Ten months without communication with his family. Three hundred days in solitary confinement. A cell that is fully lit around the clock.
These are some of the conditions faced by Johan Floderus, a European Union official from Sweden who was arrested in Iran in April last year and has been held hostage since, his family revealed on Sunday.
Last week The New York Times was the first to report on his incarceration in Tehran’s notorious Evin prison, after EU and Swedish authorities kept him hidden for more than 500 days.
Now the family has gone public, sharing details of Mr. Floderus’ incarceration to raise awareness and support.

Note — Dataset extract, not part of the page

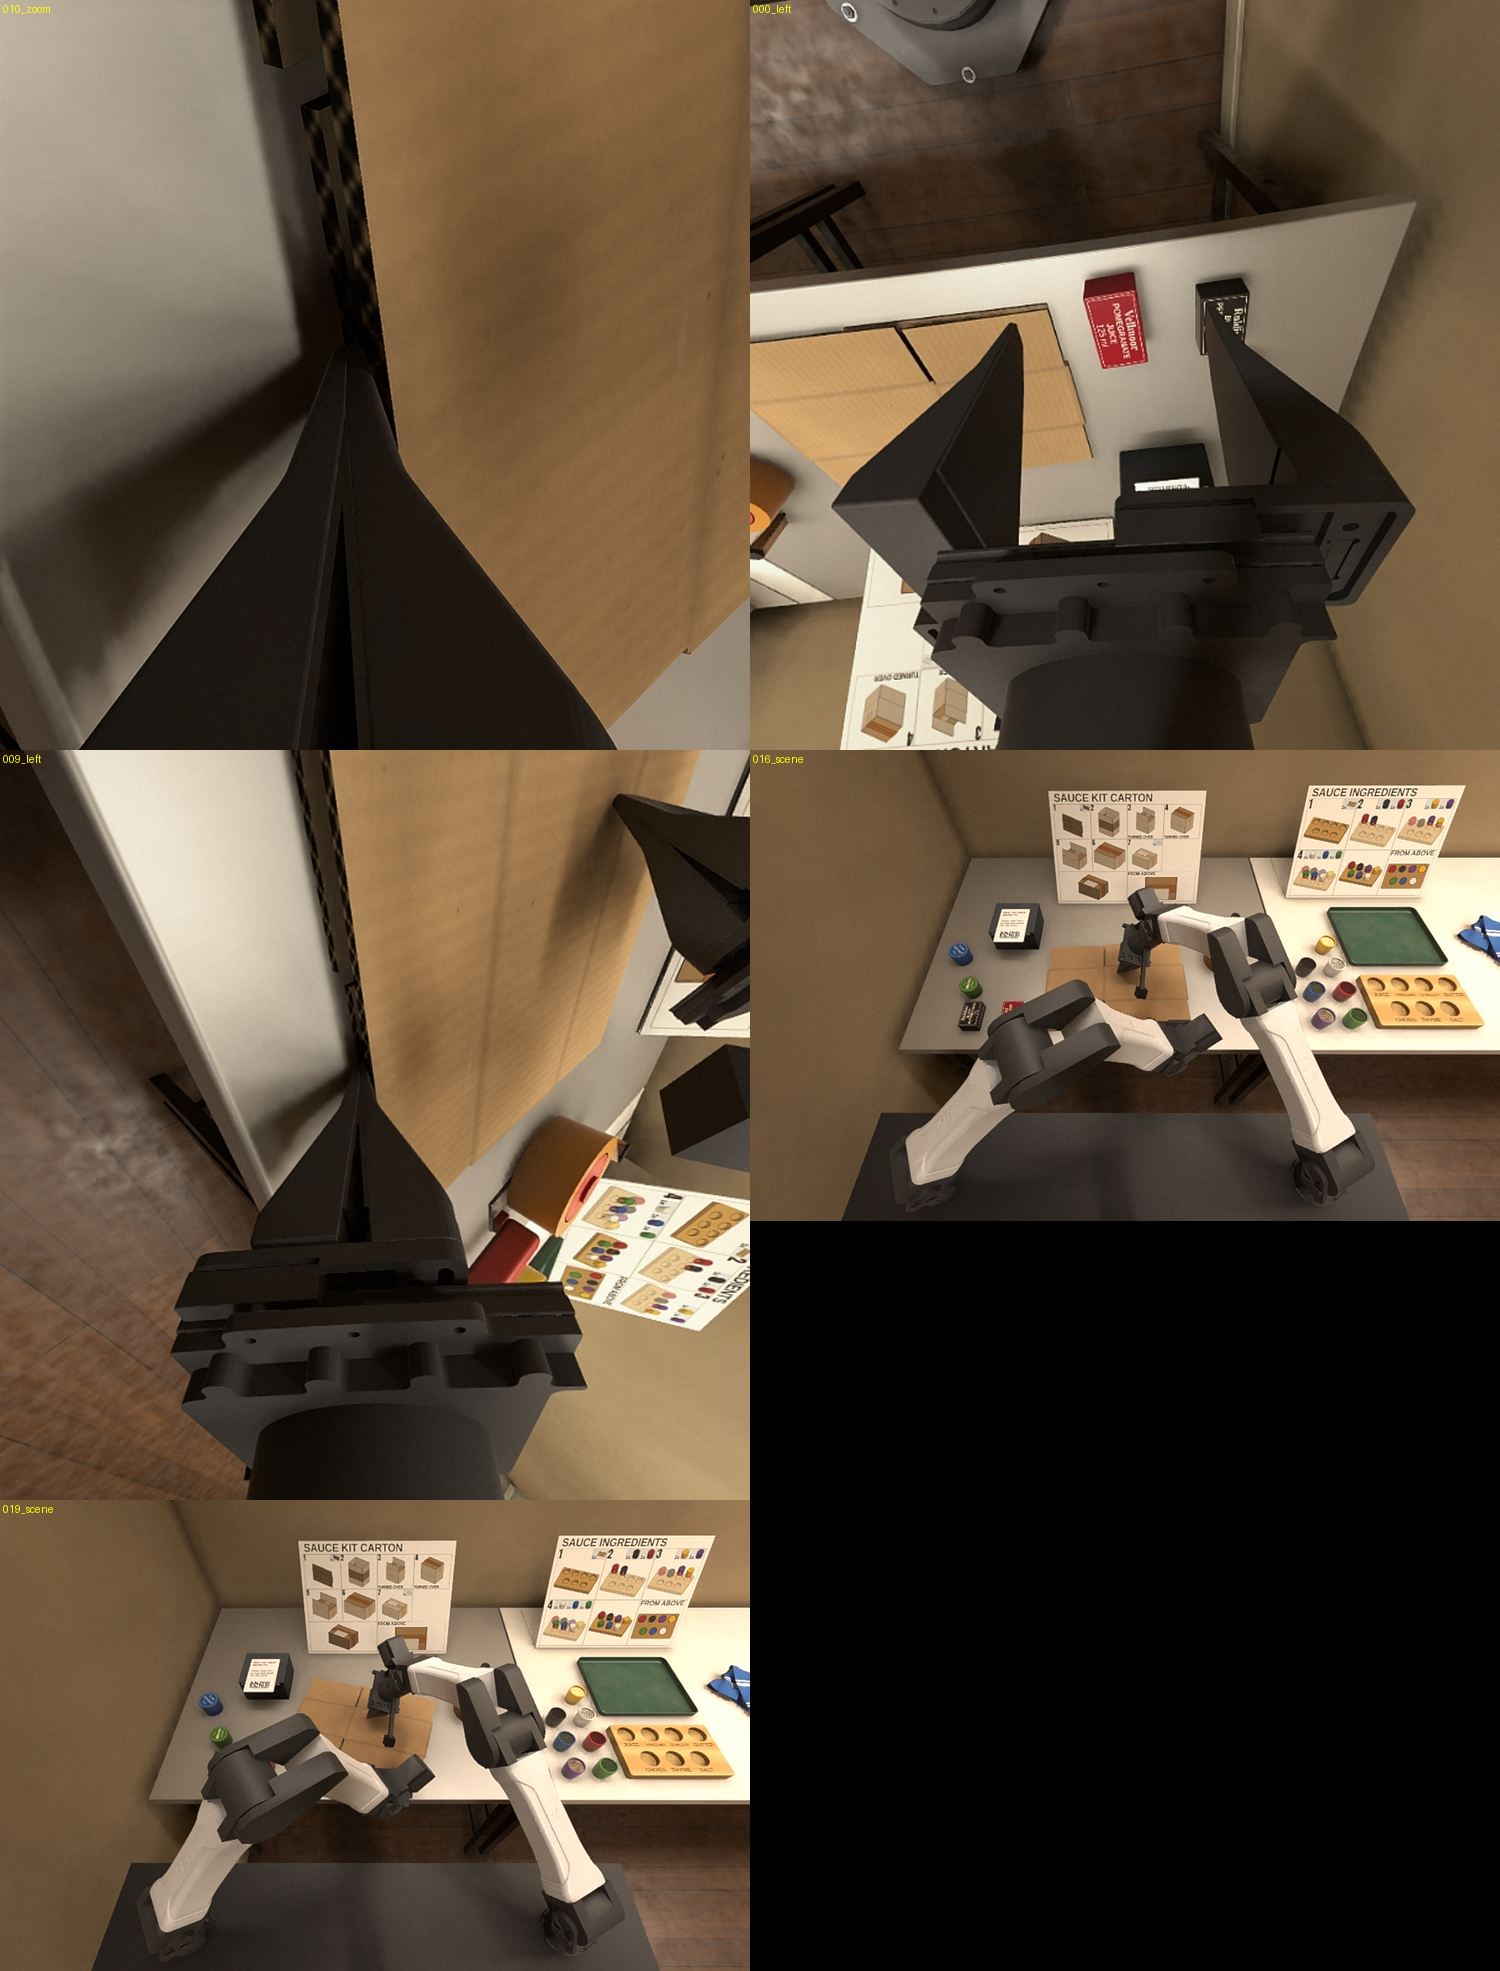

On Sunday, Mr. Floderus, who rose through the EU civil service to become a member of the diplomatic corps, aged 33 was in Iranian custody, in what appeared to be another hostage-taking case to force the release of detainees. of Iran or other concessions from the West.
Mr. Floderus’ family said Sunday in a statement that it had begun a public campaign to bring him home, following in the footsteps of families of other foreigners or dual Iranian citizens detained by the government. in recent years.
The family said Mr. Floderus’ rights had been blatantly violated. He is allowed only three and a half hours of fresh air a week, they say, is too limited to receive letters from relatives or send letters and has been given a small visit by Swedish diplomats in Tehran since he was arrested.
“He was allowed to make, on average, one short phone call every month starting in February,” the statement said, adding that Mr. Floderus “had to go on hunger strike to be allowed to make some these calls, which are in English and can be monitored.”
Mr. Floderus’s case is unique because of his professional background, which makes him a high-value prisoner in what experts describe as a vigorous “hostage diplomacy” waged by Iran.
Before joining the European Union’s diplomatic corps, Mr. Floderus traveled to Iran on official bloc business for humanitarian projects, his family said Sunday. He was visiting tourists in April last year when he was arrested at Tehran airport on his way out of the country.
In the only video call Mr. Floderus has been allowed so far, last month, he made a “desperate plea” to his family to step up their efforts for his release, the statement said, adding that Mr. Floderus is not guilty of any wrongdoing. .
The Iranian authorities, in a statement in July 2022, announced that they had arrested a Swedish citizen for espionage and claimed that his previous trip to the country showed that he was there in bad business.
The continued imprisonment of Mr. Floderus in Iran puts the European Union and Sweden in a difficult place, compounded by the fact that they have been hiding it for so long, it seems that no real progress has been made towards his release.
Sweden convicted and imprisoned a high-profile former Iranian judicial official for ordering the deaths of thousands of people in the 1980s, and Swedish-Iranian relations are at a nadir.
Besides Mr. Floderus, Iran has said it plans to kill an Iranian-Swedish scientist, Ahmadreza Djalali, who has been held since 2016 on murky charges of espionage and helping Israel kill nuclear scientists, an accusation he denied in May last year. That month, it killed another Swedish-Iranian, the dissident Habib Chaab, who had lived in Sweden for more than a decade and was abducted during a visit to Turkey in 2020 and smuggled into Iran.
The European Union is trying to revive a nuclear agreement with Iran, and several high-level officials have visited Tehran, throughout Mr. Floderus’s imprisonment. The dynamics and context of these diplomatic exchanges and the ongoing engagement with the Iranian government are now under scrutiny given that an EU employee is imprisoned in Iran.
“I want to emphasize that I personally, all my team at all levels – the European institutions in close coordination with the Swedish authorities, who have the primary responsibility for protecting the consulate – and together with his family, push to the Iranian authorities to release him,” Josep Borrell Fontelles, the EU’s top diplomat, said last week after The New York Times revealed Mr. Floderus’ arrest.
“Every time we have diplomatic meetings, at all levels, we put the issue on the table. Without stopping,” he added.